Bishop Pavao Zanic, who was the local Bishop at the start of the reputed apparitions, was unshakeable in declaring repeatedly that “I am sure that Our Lady does not appear…The ‘Messages’ cannot be of our Virgin. They are the fruit of a fabrication, fraud, and disobedience to the Church.” The present Bishop of Mostar, Ratko Peric, has been equally opposed to the authenticity of Medjugorje as a supernatural event. He summed up well what he considered to be the negative fruits of Medjugorje, and has deplored the development of a veritable schism in his diocese:
“As the local bishop, I maintain that regarding the events of Medjugorje, on the basis of the investigations and experience gained thus far throughout these last 25 years, the Church has not confirmed a single apparition as authentically being the Madonna.” (June 15, 2006 Homily in administering the sacrament of Confirmation/ Catholic News Service).

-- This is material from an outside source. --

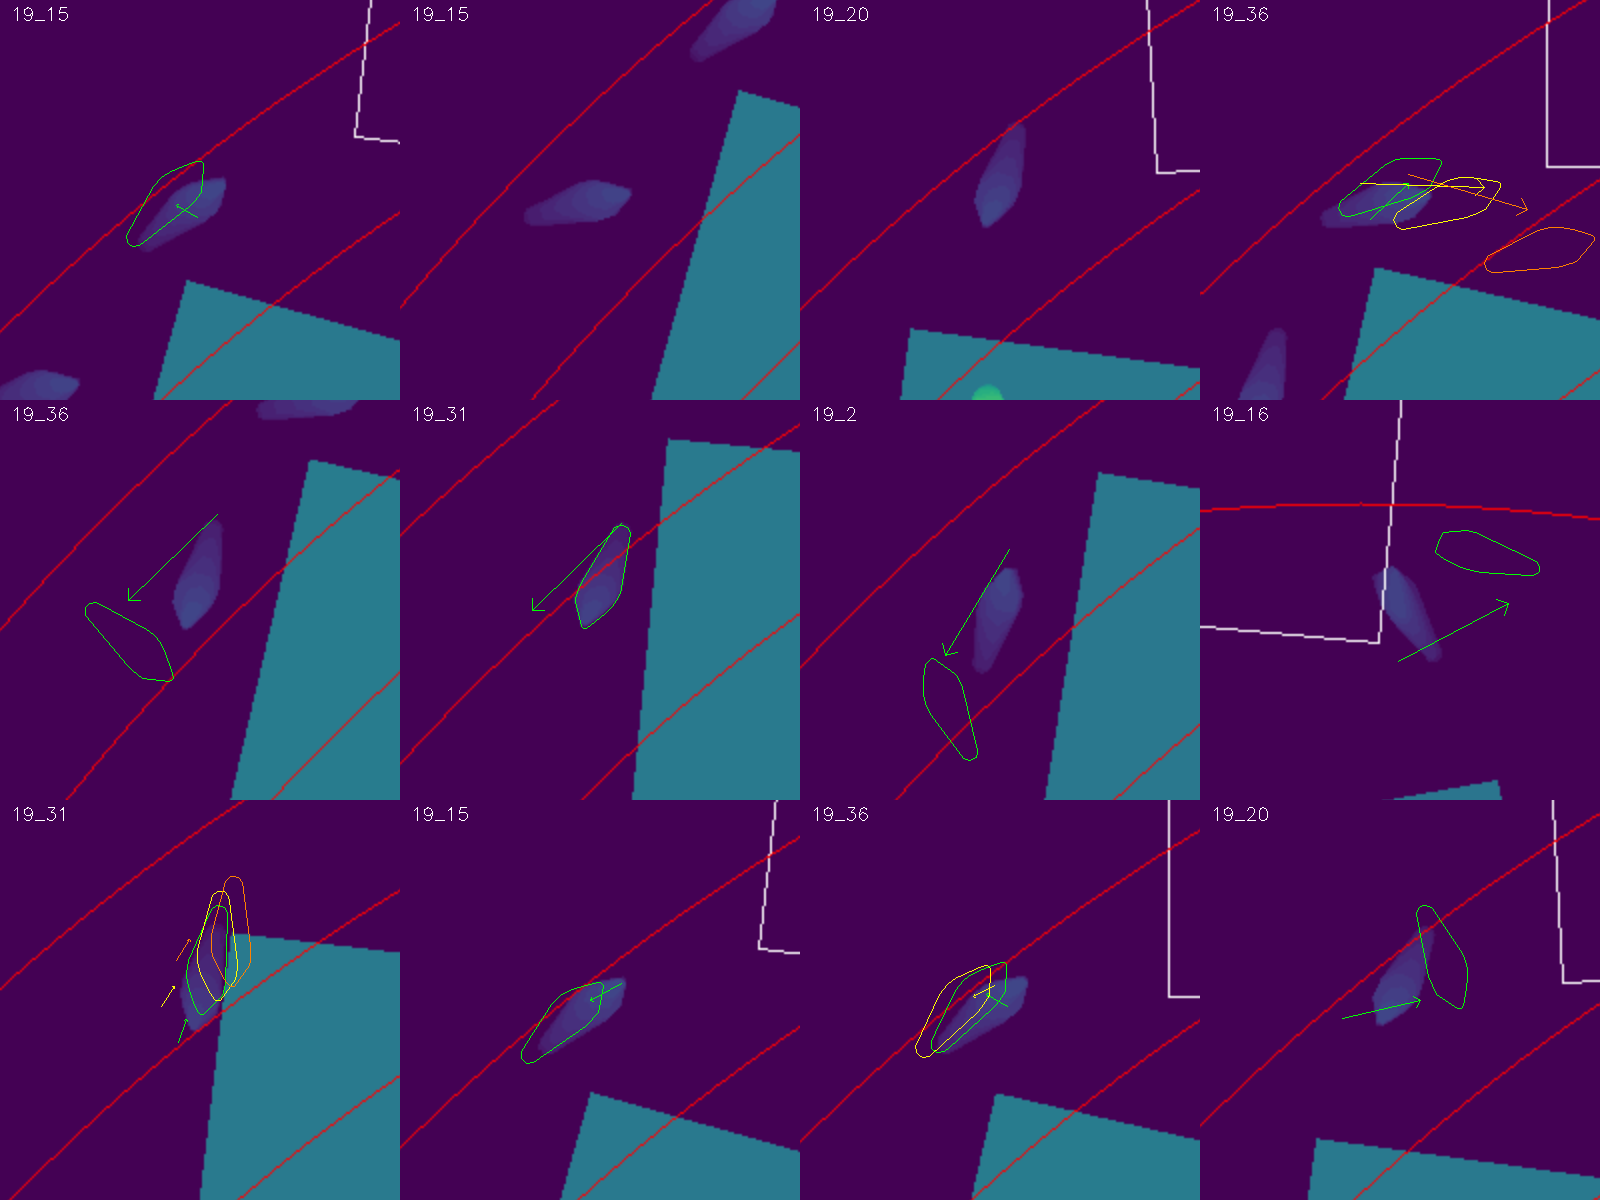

“The numerous absurd messages, insincerities, falsehoods and disobedience associated with the events and ‘apparitions’ of Medjugorje from the very outset, all disprove any claims of authenticity. Much pressure through appeals has been made to force the recognition of the authenticity of private revelations, yet not through convincing arguments based on the truth, but through the self-praise of personal conversions and by statements such as one ‘feels good’. How can this ever be taken as proof of the authenticity of apparitions?” (quoted on p. 242)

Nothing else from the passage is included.